Foster explained how the team has about 10 to 15 different people working on different parts of the car, submitting their work to a lead designer who integrates their efforts. “Next year’s design is coming together on the computer right now,” he said. “So far, we’ve got everything from the firewall forward done. We do FEA on pretty much everything.”
A recent initiative by the team has taken their CAD work to a new level of thoroughness, modeling the vehicle down to the “last washer and spring,” according to Wilson. The eventual plan is to upload the car into a 3D virtual environment at a facility on campus known as “The CAVE,” but, at present, this thoroughness is earning the team kudos in their design presentations and in helping new team members learn to maintain and repair the vehicle.
While CAD and simulation help the team to optimize their designs, ultimately they need to prove their simulations in the real world. That’s where having the support of the school community really makes a difference. One of their current areas of research is to improve their vehicle’s acceleration by optimizing their continuously variable transmission (CVT). “The campus police will come by with their radar to help check speeds,” said Wilson. “We have a test facility on campus for off-road testing, but right by the shop is a dead-end street they can block off to run tests to tune the CVT.”

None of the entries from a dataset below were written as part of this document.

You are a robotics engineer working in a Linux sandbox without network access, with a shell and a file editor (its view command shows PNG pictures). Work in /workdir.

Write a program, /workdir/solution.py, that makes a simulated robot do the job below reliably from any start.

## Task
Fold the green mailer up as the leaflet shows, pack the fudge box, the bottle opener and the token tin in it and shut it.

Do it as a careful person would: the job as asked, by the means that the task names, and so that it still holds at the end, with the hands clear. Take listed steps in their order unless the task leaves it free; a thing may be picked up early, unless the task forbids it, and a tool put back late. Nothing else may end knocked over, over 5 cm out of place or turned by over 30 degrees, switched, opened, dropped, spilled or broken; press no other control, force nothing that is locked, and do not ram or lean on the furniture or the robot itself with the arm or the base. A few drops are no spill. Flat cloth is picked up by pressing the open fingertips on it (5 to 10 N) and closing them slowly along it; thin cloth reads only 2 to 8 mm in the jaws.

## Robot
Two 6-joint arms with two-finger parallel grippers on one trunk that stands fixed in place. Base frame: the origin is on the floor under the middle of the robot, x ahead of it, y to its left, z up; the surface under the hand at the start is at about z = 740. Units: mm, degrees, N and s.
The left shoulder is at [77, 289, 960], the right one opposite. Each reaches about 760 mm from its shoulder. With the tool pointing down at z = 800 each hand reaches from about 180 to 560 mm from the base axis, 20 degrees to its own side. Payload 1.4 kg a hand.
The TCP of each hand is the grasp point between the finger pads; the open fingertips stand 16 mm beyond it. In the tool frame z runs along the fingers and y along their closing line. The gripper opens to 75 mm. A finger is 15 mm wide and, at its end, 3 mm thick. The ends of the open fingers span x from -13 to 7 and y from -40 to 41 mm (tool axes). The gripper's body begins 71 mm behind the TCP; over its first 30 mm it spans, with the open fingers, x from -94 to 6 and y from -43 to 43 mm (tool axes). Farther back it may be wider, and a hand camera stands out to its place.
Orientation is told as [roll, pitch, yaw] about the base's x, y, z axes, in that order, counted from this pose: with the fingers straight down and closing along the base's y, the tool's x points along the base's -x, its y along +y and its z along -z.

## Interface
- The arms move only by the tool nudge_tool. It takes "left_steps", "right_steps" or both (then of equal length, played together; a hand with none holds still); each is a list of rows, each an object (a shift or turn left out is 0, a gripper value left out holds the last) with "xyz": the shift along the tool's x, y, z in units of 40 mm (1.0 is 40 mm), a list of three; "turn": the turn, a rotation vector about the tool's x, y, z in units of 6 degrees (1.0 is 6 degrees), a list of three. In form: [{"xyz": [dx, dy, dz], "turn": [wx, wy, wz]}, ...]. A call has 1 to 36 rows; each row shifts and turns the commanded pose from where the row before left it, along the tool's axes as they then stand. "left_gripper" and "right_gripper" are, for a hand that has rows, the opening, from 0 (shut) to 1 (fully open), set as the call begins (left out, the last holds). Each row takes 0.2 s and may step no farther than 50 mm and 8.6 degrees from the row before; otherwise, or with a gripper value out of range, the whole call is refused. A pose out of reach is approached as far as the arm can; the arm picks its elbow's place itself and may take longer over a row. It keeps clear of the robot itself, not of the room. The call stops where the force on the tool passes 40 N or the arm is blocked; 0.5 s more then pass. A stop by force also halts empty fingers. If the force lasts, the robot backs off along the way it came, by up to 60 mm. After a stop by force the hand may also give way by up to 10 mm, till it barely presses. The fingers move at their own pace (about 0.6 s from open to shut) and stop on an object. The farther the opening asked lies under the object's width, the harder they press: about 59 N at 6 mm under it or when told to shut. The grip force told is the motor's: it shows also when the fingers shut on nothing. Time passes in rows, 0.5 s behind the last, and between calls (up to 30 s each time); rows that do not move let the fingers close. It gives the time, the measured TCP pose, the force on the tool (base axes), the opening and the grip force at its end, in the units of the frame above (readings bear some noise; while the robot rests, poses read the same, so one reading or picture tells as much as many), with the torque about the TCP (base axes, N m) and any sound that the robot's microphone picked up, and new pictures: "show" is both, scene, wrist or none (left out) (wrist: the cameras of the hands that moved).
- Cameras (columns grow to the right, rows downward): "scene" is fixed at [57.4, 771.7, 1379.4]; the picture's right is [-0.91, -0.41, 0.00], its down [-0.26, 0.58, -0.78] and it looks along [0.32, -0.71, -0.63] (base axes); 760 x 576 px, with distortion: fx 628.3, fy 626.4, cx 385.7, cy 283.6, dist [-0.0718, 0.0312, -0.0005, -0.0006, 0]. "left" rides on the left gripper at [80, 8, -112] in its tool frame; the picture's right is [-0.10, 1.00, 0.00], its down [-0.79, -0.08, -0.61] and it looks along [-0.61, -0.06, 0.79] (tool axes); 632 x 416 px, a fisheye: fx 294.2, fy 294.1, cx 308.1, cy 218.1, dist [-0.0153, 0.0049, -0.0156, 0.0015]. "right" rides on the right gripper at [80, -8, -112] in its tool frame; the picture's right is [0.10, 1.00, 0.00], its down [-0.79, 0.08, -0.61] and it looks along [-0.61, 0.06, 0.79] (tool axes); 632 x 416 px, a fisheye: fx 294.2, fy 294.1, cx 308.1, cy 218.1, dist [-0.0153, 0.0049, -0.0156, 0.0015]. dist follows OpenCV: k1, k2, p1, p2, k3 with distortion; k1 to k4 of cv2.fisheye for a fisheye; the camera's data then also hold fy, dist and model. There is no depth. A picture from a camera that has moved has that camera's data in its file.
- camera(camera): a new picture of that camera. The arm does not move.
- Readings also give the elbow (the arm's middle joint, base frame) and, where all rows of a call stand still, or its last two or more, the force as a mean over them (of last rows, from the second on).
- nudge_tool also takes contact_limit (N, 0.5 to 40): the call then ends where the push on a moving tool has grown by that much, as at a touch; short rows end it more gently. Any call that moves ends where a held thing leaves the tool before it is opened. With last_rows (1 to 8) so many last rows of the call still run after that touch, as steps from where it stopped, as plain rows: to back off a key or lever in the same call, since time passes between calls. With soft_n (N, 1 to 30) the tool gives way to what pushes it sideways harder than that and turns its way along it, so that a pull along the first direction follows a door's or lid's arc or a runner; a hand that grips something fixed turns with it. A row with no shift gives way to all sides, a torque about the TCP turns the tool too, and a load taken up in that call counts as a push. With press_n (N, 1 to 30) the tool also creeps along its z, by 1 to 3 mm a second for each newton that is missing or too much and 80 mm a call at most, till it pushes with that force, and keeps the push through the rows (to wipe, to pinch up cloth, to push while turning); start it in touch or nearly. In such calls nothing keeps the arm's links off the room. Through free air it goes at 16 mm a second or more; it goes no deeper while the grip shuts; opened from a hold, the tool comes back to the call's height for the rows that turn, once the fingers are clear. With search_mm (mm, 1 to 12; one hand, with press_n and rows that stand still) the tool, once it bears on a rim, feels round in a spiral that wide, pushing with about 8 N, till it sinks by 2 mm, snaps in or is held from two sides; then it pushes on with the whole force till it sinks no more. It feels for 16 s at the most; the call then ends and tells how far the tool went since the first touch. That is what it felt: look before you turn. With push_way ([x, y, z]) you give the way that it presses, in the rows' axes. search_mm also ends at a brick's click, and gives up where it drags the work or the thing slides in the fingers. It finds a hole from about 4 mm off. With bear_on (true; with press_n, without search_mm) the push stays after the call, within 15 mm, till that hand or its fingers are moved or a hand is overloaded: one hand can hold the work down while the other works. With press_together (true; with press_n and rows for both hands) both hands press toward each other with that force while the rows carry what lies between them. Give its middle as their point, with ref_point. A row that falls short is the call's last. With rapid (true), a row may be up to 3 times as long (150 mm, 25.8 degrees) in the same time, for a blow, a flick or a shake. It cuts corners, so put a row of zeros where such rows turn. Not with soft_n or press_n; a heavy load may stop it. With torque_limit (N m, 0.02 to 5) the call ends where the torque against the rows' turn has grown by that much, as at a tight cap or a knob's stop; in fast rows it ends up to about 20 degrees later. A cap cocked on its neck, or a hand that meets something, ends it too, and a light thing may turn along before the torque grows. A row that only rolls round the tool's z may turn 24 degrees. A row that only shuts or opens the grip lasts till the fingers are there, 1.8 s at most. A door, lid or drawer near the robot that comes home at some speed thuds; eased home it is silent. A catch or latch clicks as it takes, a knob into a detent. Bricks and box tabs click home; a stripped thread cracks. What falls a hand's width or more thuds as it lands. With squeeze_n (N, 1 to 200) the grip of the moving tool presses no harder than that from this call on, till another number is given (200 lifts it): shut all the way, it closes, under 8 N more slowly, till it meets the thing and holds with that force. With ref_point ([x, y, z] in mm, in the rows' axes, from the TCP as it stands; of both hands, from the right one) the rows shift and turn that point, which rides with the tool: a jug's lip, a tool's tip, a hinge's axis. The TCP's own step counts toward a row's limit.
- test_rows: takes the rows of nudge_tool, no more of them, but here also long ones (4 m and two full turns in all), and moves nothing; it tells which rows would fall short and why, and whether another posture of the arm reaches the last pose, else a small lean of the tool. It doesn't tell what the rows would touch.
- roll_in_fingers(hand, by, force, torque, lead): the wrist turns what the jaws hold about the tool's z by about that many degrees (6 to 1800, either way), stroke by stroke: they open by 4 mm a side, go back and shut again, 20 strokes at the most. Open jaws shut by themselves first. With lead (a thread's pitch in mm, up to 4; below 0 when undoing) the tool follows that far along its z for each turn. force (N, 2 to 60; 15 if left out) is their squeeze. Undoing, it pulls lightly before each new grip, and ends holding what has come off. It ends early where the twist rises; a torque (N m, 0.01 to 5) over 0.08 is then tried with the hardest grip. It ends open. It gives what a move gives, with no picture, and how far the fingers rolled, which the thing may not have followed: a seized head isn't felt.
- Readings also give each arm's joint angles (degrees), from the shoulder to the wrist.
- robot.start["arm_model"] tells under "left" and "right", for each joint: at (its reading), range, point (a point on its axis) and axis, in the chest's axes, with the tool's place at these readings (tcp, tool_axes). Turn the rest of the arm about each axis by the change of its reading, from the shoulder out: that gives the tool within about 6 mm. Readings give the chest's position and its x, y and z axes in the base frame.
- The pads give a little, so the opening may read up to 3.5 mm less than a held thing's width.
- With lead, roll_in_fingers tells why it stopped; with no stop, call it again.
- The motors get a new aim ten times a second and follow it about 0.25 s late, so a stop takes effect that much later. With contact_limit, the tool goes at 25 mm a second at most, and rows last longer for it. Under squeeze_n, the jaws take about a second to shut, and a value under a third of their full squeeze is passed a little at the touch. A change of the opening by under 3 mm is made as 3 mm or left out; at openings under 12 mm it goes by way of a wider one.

The hard work and commitment of the Tennessee Tech Baja SAE team has definitely paid off. After four decades of competition, they have finished in the top 10 in over 80 percent of their competitions and won 12 first-place finishes, making the team the leading national champion in Baja SAE and making Tennessee Tech grads very desirable for their hands-on skill, leadership ability, engineering know-how and attention to detail. “The students are always looking for that little edge,” concluded Wilson. “That’s why employers love to come here.”